D’autres traits du discours participent à la métaphore d’enfantement. Au v. 19, on a l’étonnant pléonasme, déjà mentionné (soutenu par l’allitération « apoka / apek / apoka »), « l’expectative (ἀποκαραδοκία) de Création aspire (ἀπεκδέχεται) au dévoilement (ἀποκάλυψιν) des fils », littéralement : « l’attente de Création tend le cou », comme peut le faire une parturiente ou une sage-femme qui désire voir enfin l’enfant. Si l’obscur v. 20 est effectivement une allusion à Adam et Ève, on peut se rappeler le constat énoncé par Dieu à Ève, femme-vie : « Le Seigneur Dieu dit ensuite à la femme : “Pour multiplier, je multiplierai tes gémissements (στεναγμόν) et tes douleurs ; tu enfanteras des enfants (τέξῃ τέκνα) dans les douleurs. […]” » (Gn 3,16 LXX ; voir Lawson 1994, 562 ; Tsumura 1994)[15]. Enfin, la triple reprise de « cogémir » (Création), « gémir » (nous) et « gémissement » (Souffle divin) vient souligner le travail commun de « l’équipe » d’enfantement. On sait que l’exercice de respiration est crucial lors de l’accouchement pour aider la délivrance. Or, même l’ἀπολύτρωσις τοῦ σώματος (v. 23) — généralement traduite par « rachat du corps » dans le contexte de la manumission d’un esclave, au 1er siècle — s’avère en consonance avec la métaphore somatique de l’enfantement, d’où la traduction : « délivrance de notre corps ».
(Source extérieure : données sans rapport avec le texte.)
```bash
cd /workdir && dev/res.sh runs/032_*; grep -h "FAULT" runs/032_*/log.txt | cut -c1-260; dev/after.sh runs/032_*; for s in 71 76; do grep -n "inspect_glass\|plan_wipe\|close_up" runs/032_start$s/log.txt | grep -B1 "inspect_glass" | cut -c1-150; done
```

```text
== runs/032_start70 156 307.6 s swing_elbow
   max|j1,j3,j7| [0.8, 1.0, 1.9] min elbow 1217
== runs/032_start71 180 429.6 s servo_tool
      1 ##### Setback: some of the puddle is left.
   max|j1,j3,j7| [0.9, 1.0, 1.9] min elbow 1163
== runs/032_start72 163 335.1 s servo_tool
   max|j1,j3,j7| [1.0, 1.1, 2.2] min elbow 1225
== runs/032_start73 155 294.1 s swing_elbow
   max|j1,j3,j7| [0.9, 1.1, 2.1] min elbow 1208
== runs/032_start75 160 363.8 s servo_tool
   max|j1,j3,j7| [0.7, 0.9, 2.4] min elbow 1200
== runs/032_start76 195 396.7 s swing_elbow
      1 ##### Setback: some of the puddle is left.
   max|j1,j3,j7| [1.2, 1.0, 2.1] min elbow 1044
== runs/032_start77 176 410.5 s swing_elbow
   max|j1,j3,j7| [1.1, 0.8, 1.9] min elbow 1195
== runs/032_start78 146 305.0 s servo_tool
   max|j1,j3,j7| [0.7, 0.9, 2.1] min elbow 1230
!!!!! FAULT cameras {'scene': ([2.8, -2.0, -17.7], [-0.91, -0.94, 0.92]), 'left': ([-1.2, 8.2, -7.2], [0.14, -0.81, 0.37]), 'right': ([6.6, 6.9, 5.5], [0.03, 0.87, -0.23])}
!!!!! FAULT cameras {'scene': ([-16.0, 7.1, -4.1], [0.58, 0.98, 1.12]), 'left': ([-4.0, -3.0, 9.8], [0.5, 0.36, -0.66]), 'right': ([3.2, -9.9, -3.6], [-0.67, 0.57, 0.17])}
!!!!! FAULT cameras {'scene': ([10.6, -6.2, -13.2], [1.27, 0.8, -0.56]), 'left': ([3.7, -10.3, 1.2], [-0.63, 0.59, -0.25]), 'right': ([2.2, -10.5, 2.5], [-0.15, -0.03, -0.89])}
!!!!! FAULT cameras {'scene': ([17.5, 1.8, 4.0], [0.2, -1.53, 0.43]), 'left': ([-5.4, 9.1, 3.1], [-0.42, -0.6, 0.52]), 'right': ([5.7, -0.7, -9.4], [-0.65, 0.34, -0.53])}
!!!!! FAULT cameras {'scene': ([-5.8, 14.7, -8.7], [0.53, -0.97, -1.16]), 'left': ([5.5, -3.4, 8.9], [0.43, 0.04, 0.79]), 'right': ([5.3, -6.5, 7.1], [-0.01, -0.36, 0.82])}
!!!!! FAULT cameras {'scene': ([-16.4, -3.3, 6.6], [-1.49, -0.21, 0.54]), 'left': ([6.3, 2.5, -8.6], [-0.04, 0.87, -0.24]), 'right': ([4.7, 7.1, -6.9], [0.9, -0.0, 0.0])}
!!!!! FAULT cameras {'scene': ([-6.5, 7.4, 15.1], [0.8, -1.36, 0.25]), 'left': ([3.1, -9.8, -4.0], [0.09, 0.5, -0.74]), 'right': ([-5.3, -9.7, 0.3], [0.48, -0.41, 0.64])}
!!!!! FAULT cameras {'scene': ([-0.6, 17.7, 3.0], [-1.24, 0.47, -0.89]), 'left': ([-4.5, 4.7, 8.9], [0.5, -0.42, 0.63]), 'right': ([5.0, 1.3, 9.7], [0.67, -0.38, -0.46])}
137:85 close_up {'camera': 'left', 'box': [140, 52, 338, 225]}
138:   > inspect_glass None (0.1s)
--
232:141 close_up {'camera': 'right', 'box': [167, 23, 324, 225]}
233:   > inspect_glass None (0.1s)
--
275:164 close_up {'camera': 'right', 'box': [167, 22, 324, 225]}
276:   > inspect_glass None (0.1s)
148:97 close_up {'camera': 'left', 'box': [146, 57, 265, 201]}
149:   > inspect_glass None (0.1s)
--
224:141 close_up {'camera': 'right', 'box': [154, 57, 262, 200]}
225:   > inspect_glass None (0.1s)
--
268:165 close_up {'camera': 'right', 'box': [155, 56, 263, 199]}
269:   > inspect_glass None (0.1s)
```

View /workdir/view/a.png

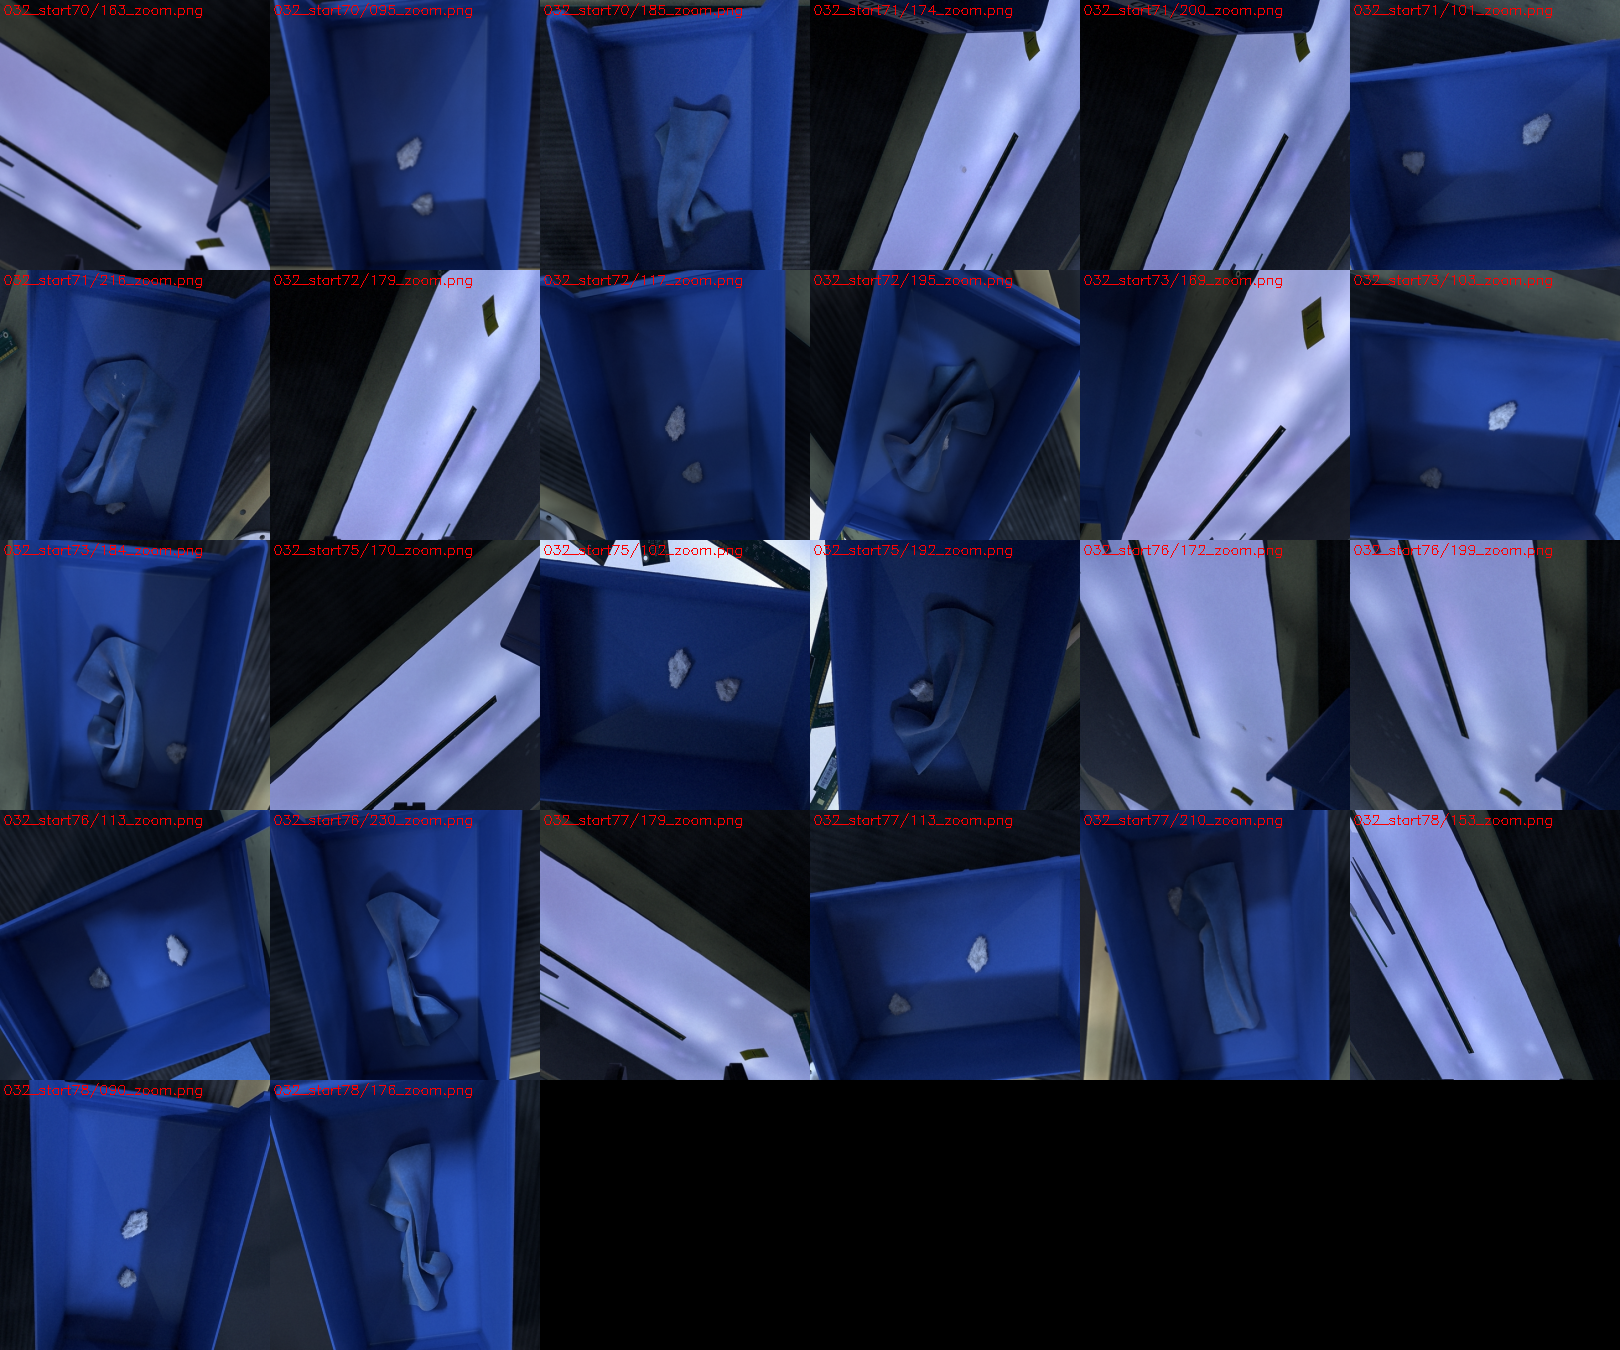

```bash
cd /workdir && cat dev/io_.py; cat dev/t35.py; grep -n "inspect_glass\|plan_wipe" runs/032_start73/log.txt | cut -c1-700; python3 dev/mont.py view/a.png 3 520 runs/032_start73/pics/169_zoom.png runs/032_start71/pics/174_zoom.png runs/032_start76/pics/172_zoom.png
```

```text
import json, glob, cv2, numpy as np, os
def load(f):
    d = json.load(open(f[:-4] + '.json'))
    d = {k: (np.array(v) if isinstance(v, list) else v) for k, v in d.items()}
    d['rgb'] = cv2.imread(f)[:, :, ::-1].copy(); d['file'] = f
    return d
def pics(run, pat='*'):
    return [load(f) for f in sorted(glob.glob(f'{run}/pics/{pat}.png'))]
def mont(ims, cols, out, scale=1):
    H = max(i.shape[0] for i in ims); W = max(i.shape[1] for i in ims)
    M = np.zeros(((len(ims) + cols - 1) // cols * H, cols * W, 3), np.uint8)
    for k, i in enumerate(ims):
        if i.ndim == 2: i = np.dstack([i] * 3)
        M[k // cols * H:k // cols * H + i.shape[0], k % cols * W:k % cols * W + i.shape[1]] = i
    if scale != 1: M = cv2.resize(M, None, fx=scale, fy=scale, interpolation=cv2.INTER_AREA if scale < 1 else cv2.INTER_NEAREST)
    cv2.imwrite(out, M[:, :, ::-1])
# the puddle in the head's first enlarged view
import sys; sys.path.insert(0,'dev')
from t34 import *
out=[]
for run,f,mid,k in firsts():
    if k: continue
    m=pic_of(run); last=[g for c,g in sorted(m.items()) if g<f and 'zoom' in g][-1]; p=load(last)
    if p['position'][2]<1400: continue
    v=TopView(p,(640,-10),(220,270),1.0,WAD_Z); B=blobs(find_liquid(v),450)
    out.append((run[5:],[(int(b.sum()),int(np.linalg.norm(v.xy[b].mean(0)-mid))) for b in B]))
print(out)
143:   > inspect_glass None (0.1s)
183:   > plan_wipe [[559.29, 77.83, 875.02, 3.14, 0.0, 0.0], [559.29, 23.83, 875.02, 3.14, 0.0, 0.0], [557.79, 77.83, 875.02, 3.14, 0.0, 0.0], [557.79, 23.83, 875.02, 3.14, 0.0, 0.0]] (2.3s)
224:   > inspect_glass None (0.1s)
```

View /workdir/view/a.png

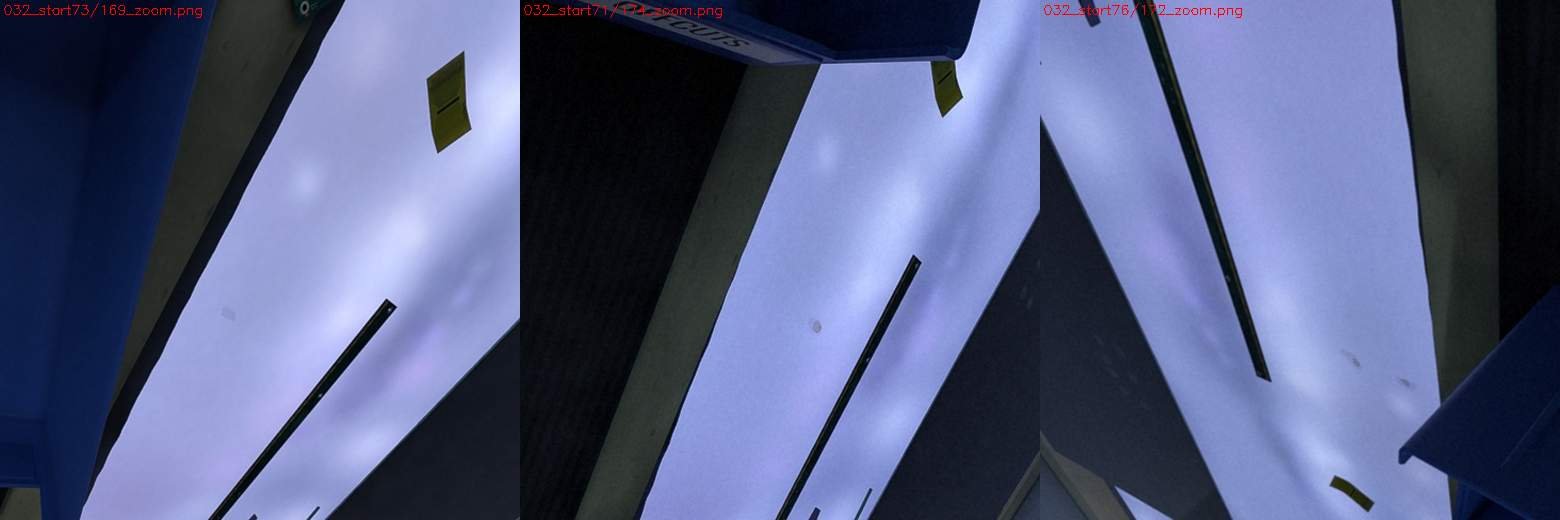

2. Recevoir Rm 8,18-30 aujourd’hui ?

Nous sommes aux prises avec un récit prémoderne, apocalyptique et eschatologique. En un mot : un mythe. Comment recevoir le langage mythique aujourd’hui ? « Comment un exégète du XXIe siècle, qui est à la fois marqué par le paradigme scientifique de la modernité et par une longue tradition d’interprétation des textes bibliques, traite-t-il des textes qui, par l’étrangeté des représentations utilisées, résistent à toute tentative d’appropriation hâtive ? » (Dettwiler 2003, 145). Dans quelques articles suggestifs, Jean-Daniel Causse (Causse 2003 ; 2007a ; 2007b) a présenté quatre manières dont on a tenté, depuis le XIXe siècle, de répondre à cette question. Je les étiquette à l’aide des verbes : démythifier, démythologiser, habiter le mythe, écouter l’énonciation du mythe. Après les avoir décrits rapidement, je les appliquerai à Rm 8.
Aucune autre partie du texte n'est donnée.